MEDICAL students fear there will not be enough hospital internships available for them at South Australian hospitals in coming years, leaving them unable to be registered as doctors.

 

Figures collated by medical students’ associations at Flinders and Adelaide universities from the deans of the two medical schools indicate there will be a shortfall of 22 intern places in 2017, 39 in 2018 and 10 in 2019.

The students are caught in a federal-state government gridlock — the Federal Government funds student places but the State Government funds internships in state hospitals.

Student groups are planning a campaign lobbying state and federal MPs as well as Health Minister Jack Snelling to increase the number of internships.

Flinders University Medical Students Society president Nicholas Stock said students face missing places.

“It will get tougher and tougher and some will be left out in the cold,” he said.

“If you miss out in 2017 you have little hope of getting one in 2018 or 2019 and then basically you are done for — years of training and taxpayers’ money down the drain.

“It is scary for a lot of people. If you don’t do an internship you might be a medical graduate but you can’t practice as a doctor.

“Locally trained doctors are going to be forced to go interstate or overseas to get an internship — if they finish their intern year overseas then they are not qualified to work in Australia.”

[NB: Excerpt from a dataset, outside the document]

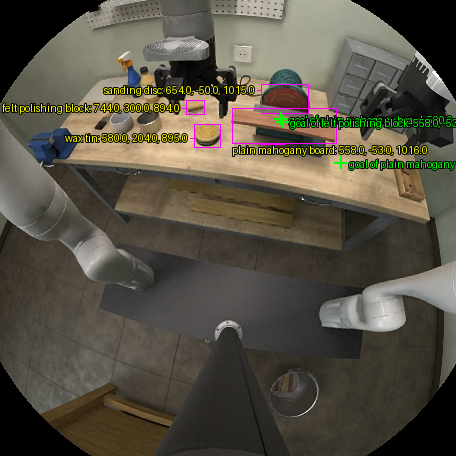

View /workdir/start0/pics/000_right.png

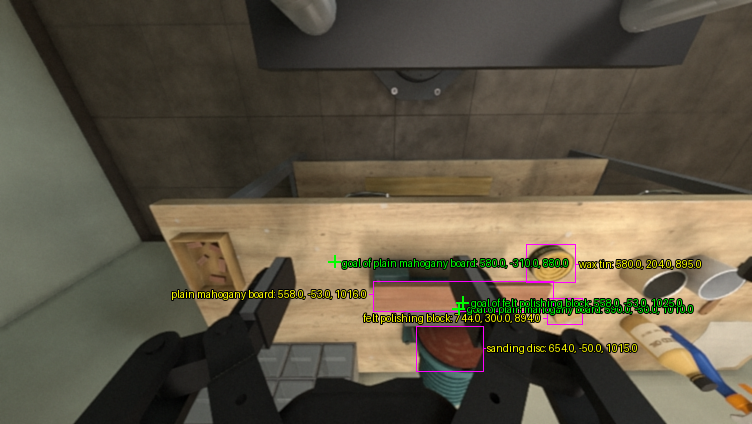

Mr Stock said two special categories of internships providing more than 50 places had been scrapped in the past two years as funding ran out.

 

A priority system for selecting interns gives preferences to Australians citizens who trained in South Australia.

Mr Snelling said all South Australians who graduate would gain internships.

“All domestic students will have a place,” he said. “Students who tend to get displaced are overseas students but that is not our responsibility — our responsibility is to Australian domestic students.

“Universities are charging overseas students and it is up to the universities to make sure they are able to get their training.”

Holly Richter, 23, of Myrtle Bank, is two years into her four-year degree at Flinders University after previously completing a three-year medical science degree.

She will be one of 344 medical students from Flinders and Adelaide universities in the graduating class of 2017 seeking internships in 2018 — 39 more than are expected to be available.

“I am really concerned about it because obviously some people will miss out,” she said.

“Students who are aware of the issue are outraged but a lot are just assuming there will be enough places. I want to work here in SA, not have to go somewhere else.

“It is a very big difference in the numbers for my cohort and it is going to be tough for international students.